Don't have her singing though

I'll go first

>Cercei enters the castle's kitchen
>Gordon Ramsay is there with a pan over the fire
>"PAN NICE AND HOT-oh im so sorry, didnt see you there my queen"
>bows while looking at the camera

came here to post this

Anita Sarkeesian pls.

Why don't they let Bronn sing?

There was literally nothing wrong with this cameo. I dare somebody to try and provide an objective reason it was bad.

Doesn't have to be bad to be mocked

>The Hound is traveling to go wherever the fuck he is going
>He sees a man in a field kicking something
>"Why's this idiot kicking that thing in between those 2 sticks?

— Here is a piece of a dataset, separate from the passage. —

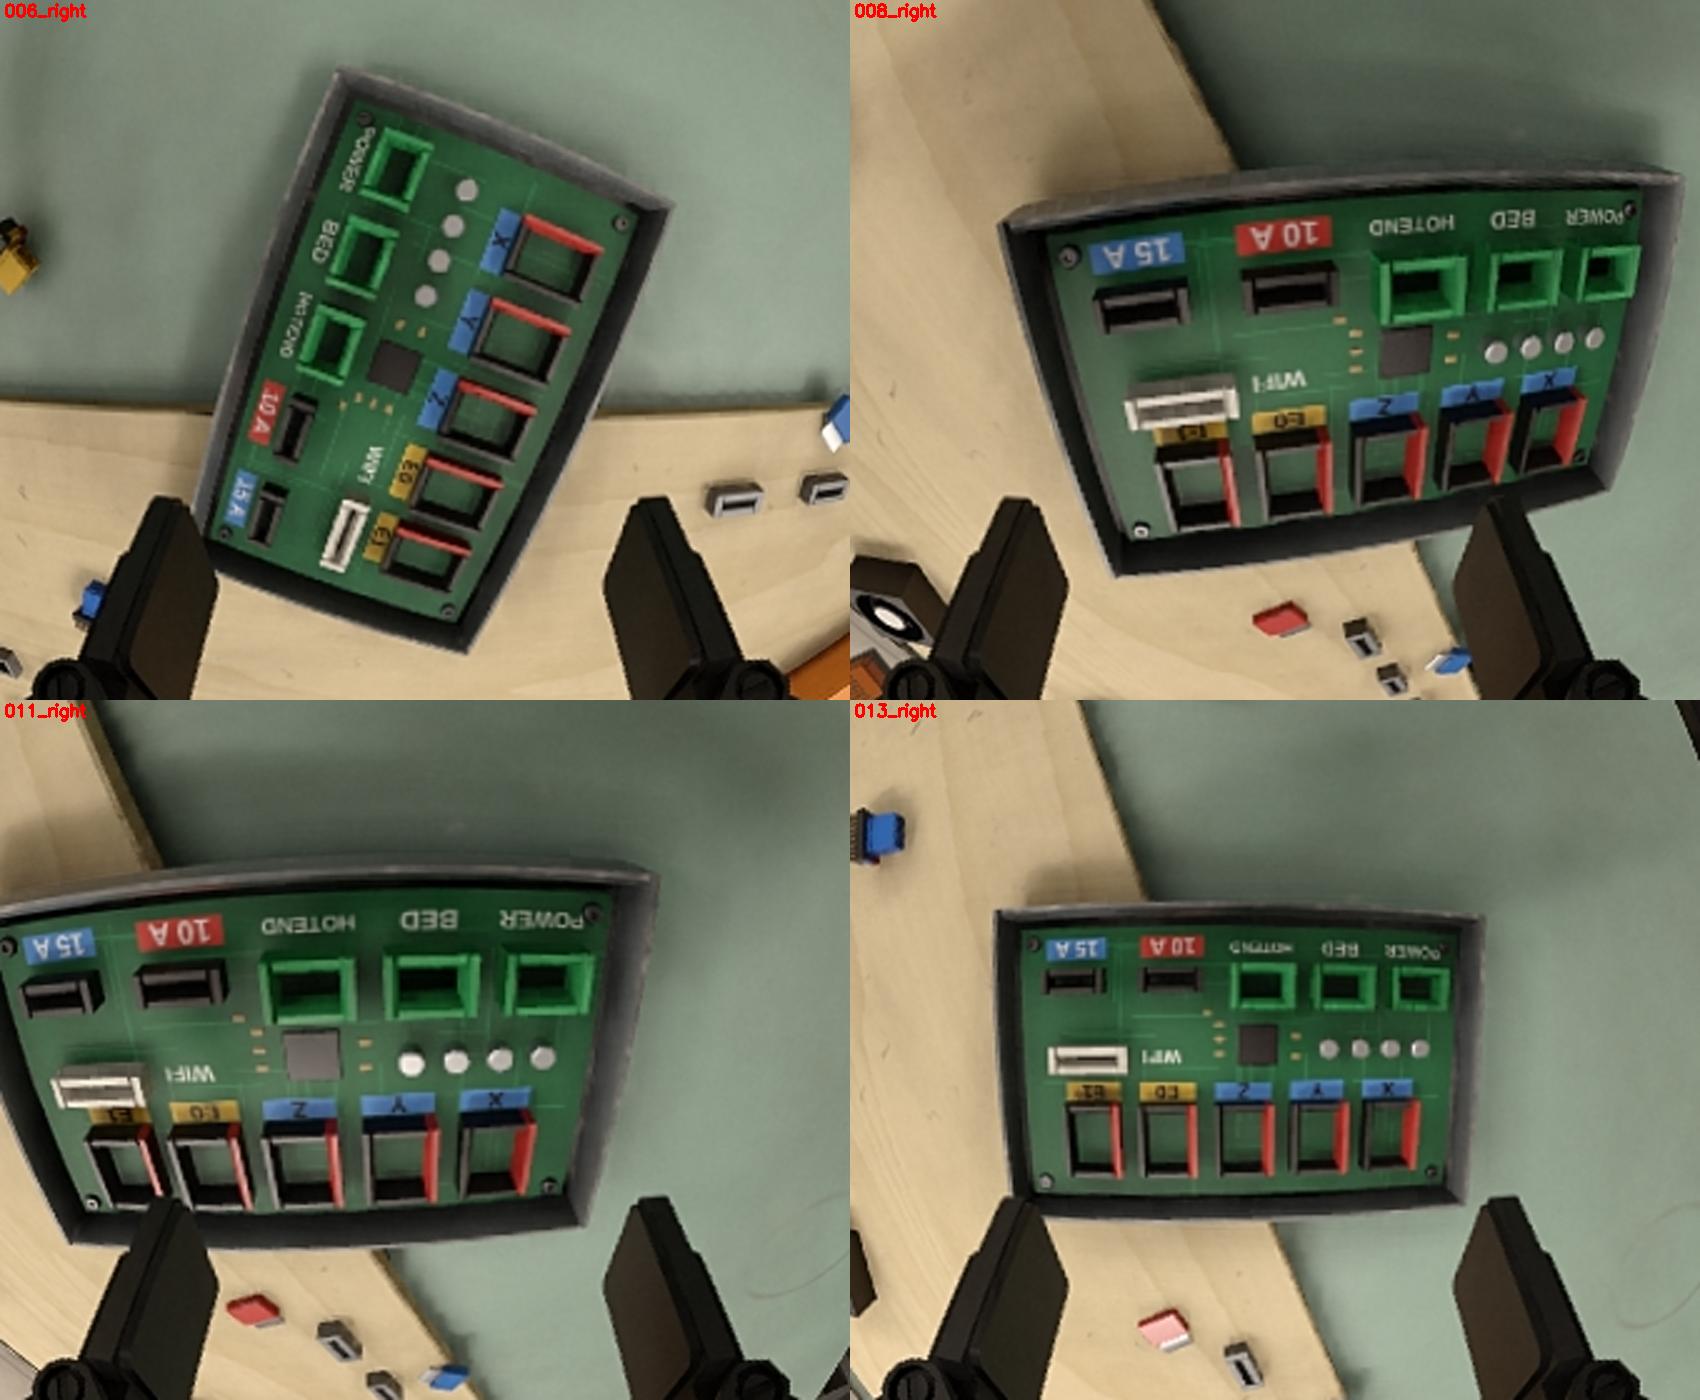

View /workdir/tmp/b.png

HEY, WHAT ARE YA DOING THERE?"
>Beckam replies
>"Oh its a new game...you probably havent heard of it"
>winks at the camera and then bends it

He just felt so out of place

>Cercei is in a bad mood
>"SEND IN THE JESTER"
>Ricky Gervais shows up
>"Hello my queen Im here for your entertainment! Ummm...uuhhh..just one thing though..I would preferred to be called a COMEDIAN..instead of a jester"
>*grins at the camera

uurgg did he gain his weight back, didn't he lost like 9kg for the music video or something?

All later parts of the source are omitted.